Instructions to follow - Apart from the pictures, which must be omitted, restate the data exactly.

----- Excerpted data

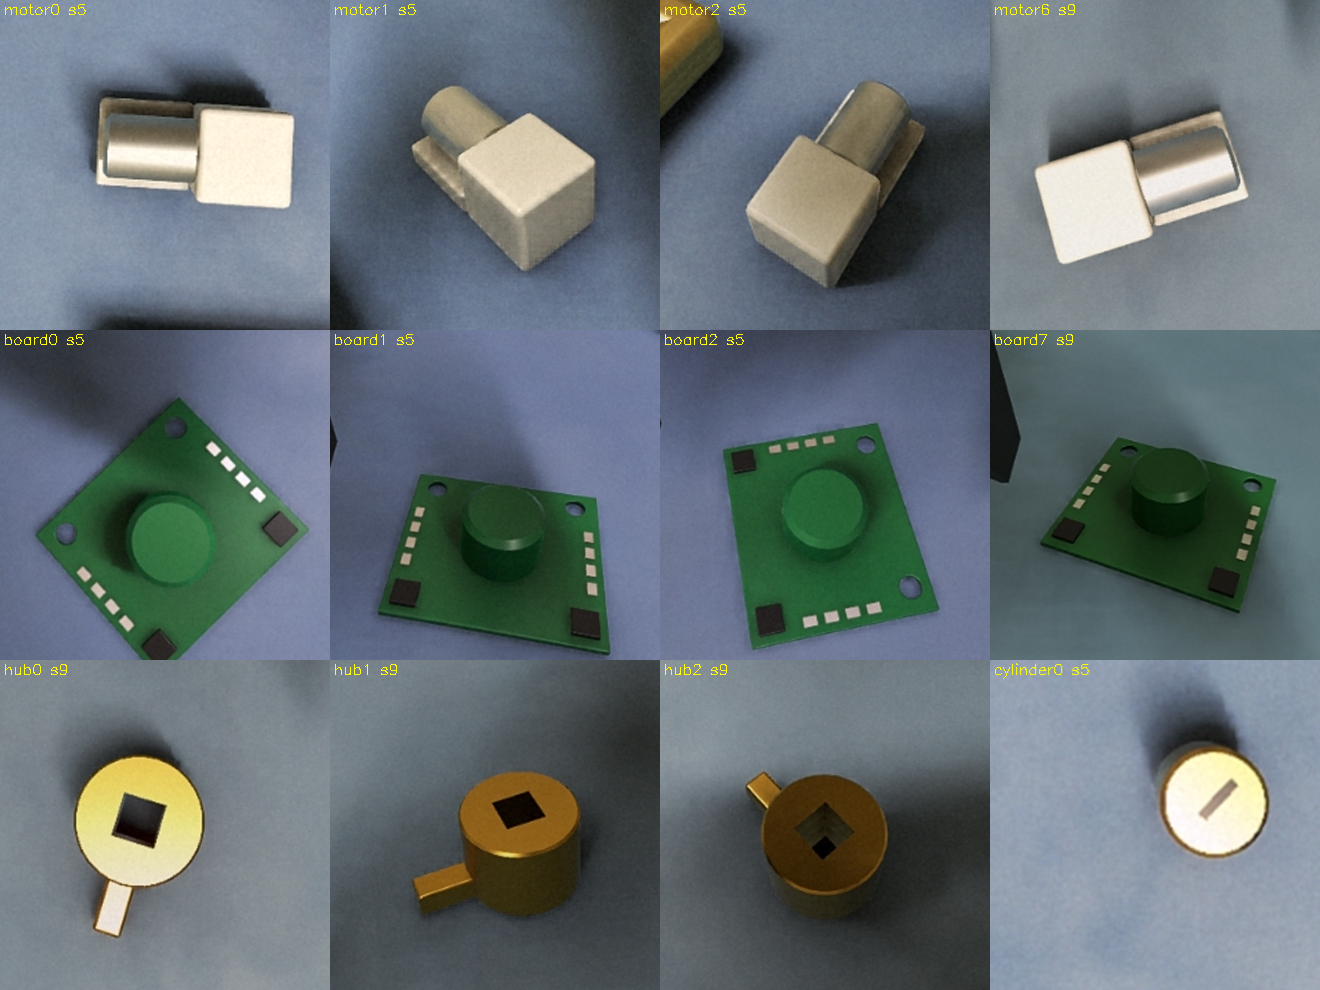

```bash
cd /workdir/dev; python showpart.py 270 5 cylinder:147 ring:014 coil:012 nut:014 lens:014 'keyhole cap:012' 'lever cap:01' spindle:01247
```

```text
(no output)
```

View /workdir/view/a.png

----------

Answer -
```bash
cd /workdir/dev; python showpart.py 270 5 cylinder:147 ring:014 coil:012 nut:014 lens:014 'keyhole cap:012' 'lever cap:01' spindle:01247
```

```text
(no output)
```

View /workdir/view/a.png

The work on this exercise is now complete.